Tesla, which disbanded its public relations team in 2021, did not respond to WIRED’s request for comment. The camera systems the researchers used in their tests were manufactured by HP, Pelsee, Azdome, Imagebon, and Rexing; none of those companies responded to WIRED’s requests for comment.
Although the NHTSA acknowledges issues in “some advanced driver assistance systems,” the researchers are clear: They’re not sure what this observed emergency light effect has to do with Tesla’s Autopilot troubles. “I do not claim that I know why Teslas crash into emergency vehicles,” says Nassi. “I do not know even if this is still a vulnerability.”
The researchers’ experiments were also concerned solely with image-based object detection. Many automakers use other sensors, including radar and lidar, to help detect obstacles in the road. A smaller crop of tech developers—Tesla among them—argue that image-based systems augmented with sophisticated artificial intelligence training can enable not only driver assistance systems, but also completely autonomous vehicles. Last month, Tesla CEO Elon Musk said the automaker’s vision-based system would enable self-driving cars next year.
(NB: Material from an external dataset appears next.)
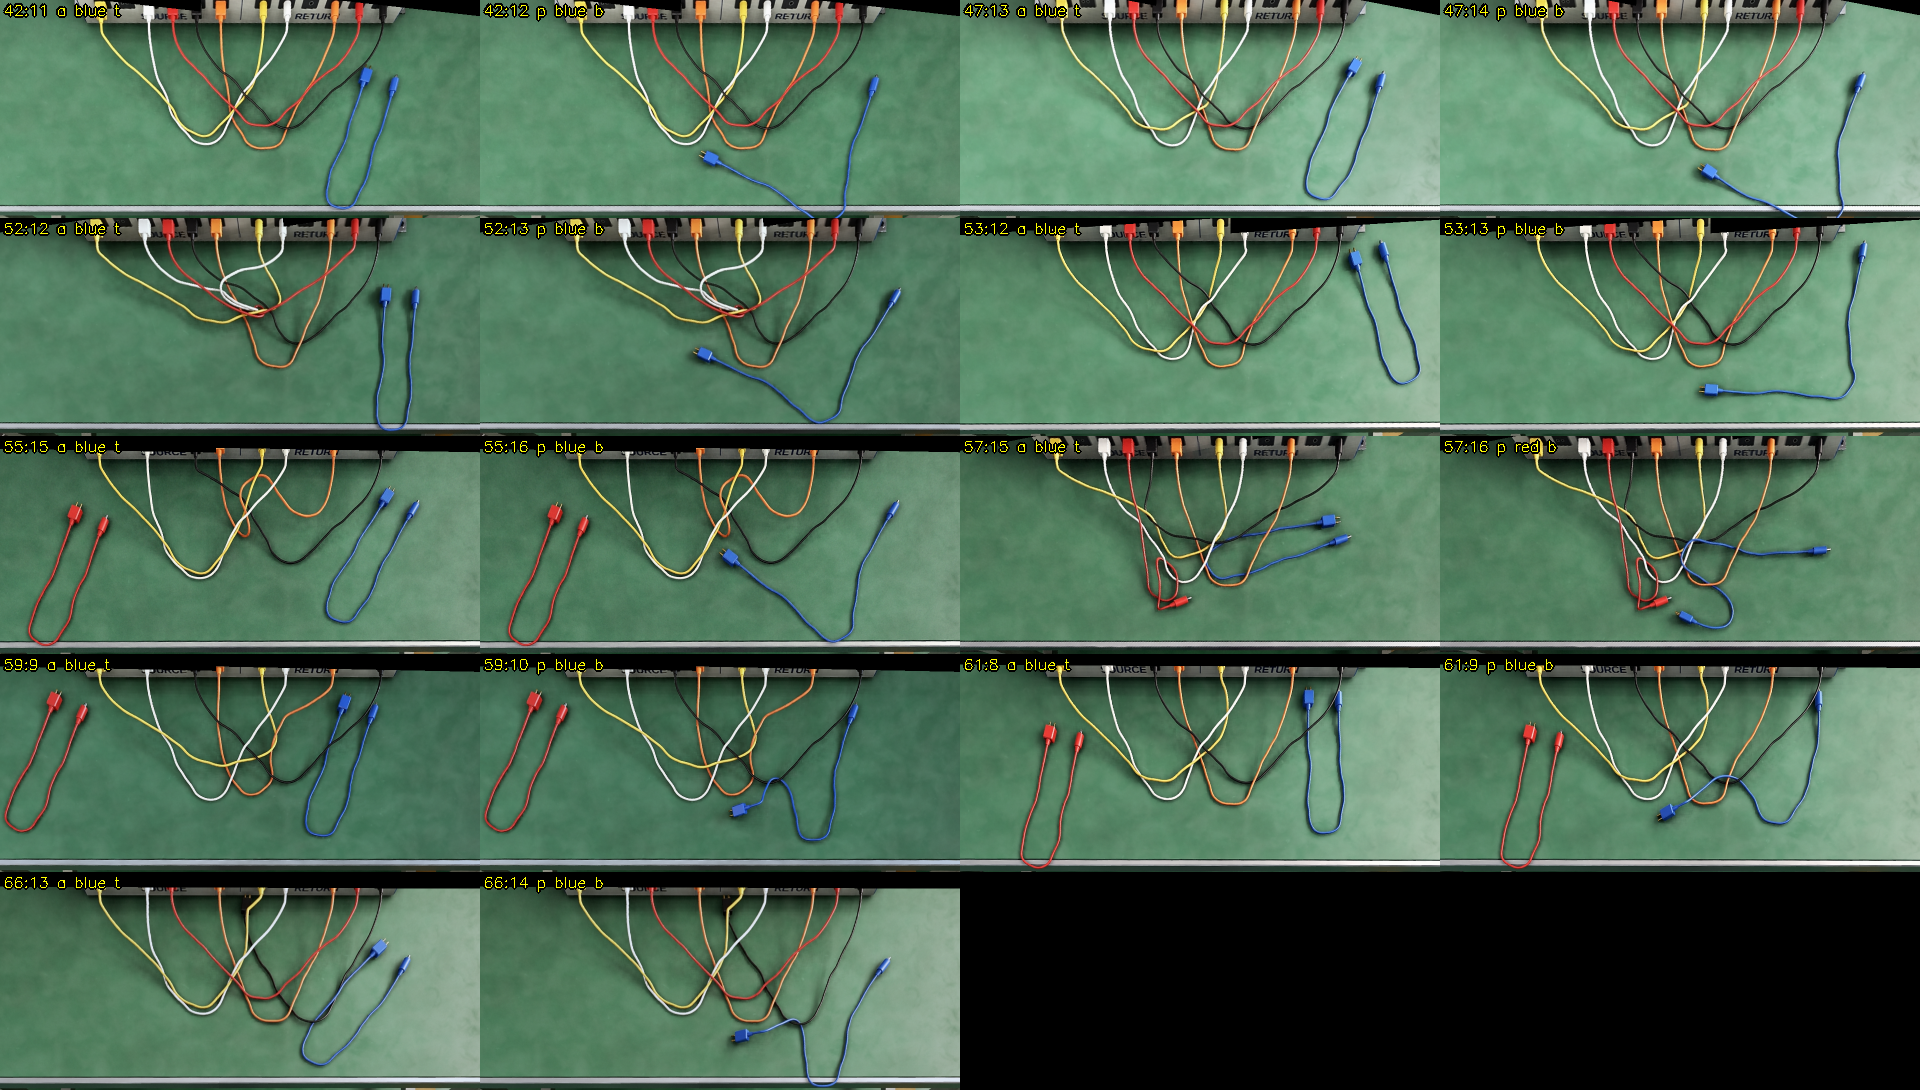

Indeed, how a system might react to flashing lights depends on how individual automakers design their automated driving systems. Some may choose to “tune” their technology to react to things it’s not entirely certain are actually obstacles. In the extreme, that choice could lead to “false positives,” where a car might hard brake, for example, in response to a toddler-shaped cardboard box. Others may tune their tech to react only when it’s very confident that what it’s seeing is an obstacle. On the other side of the extreme, that choice could lead to the car failing to brake to avoid a collision with another vehicle because it misses that it is another vehicle entirely.
The BGU and Fujitsu researchers did come with a software fix to the emergency flasher issue. Called “Caracetamol”—a portmanteau of “car” and the painkiller “Paracetamol”—it’s designed to avoid the “seizure” issue by being specifically trained to identify vehicles with emergency flashing lights. The researchers say it improves object detectors’ accuracy.
Earlence Fernandes, an assistant professor of computer science and engineering at University of California, San Diego, who was not involved in the research, said it appeared “sound.” “Just like a human can get temporarily blinded by emergency flashers, a camera operating inside an advanced driver assistance system can get blinded temporarily,” he says.
For researcher Bryan Reimer, who studies vehicle automation and safety at the MIT AgeLab, the paper points to larger questions about the limitations of AI-based driving systems. Automakers need “repeatable, robust validation” to uncover blind spots like susceptibility to emergency lights, he says. He worries some automakers are “moving technology faster than they can test it.”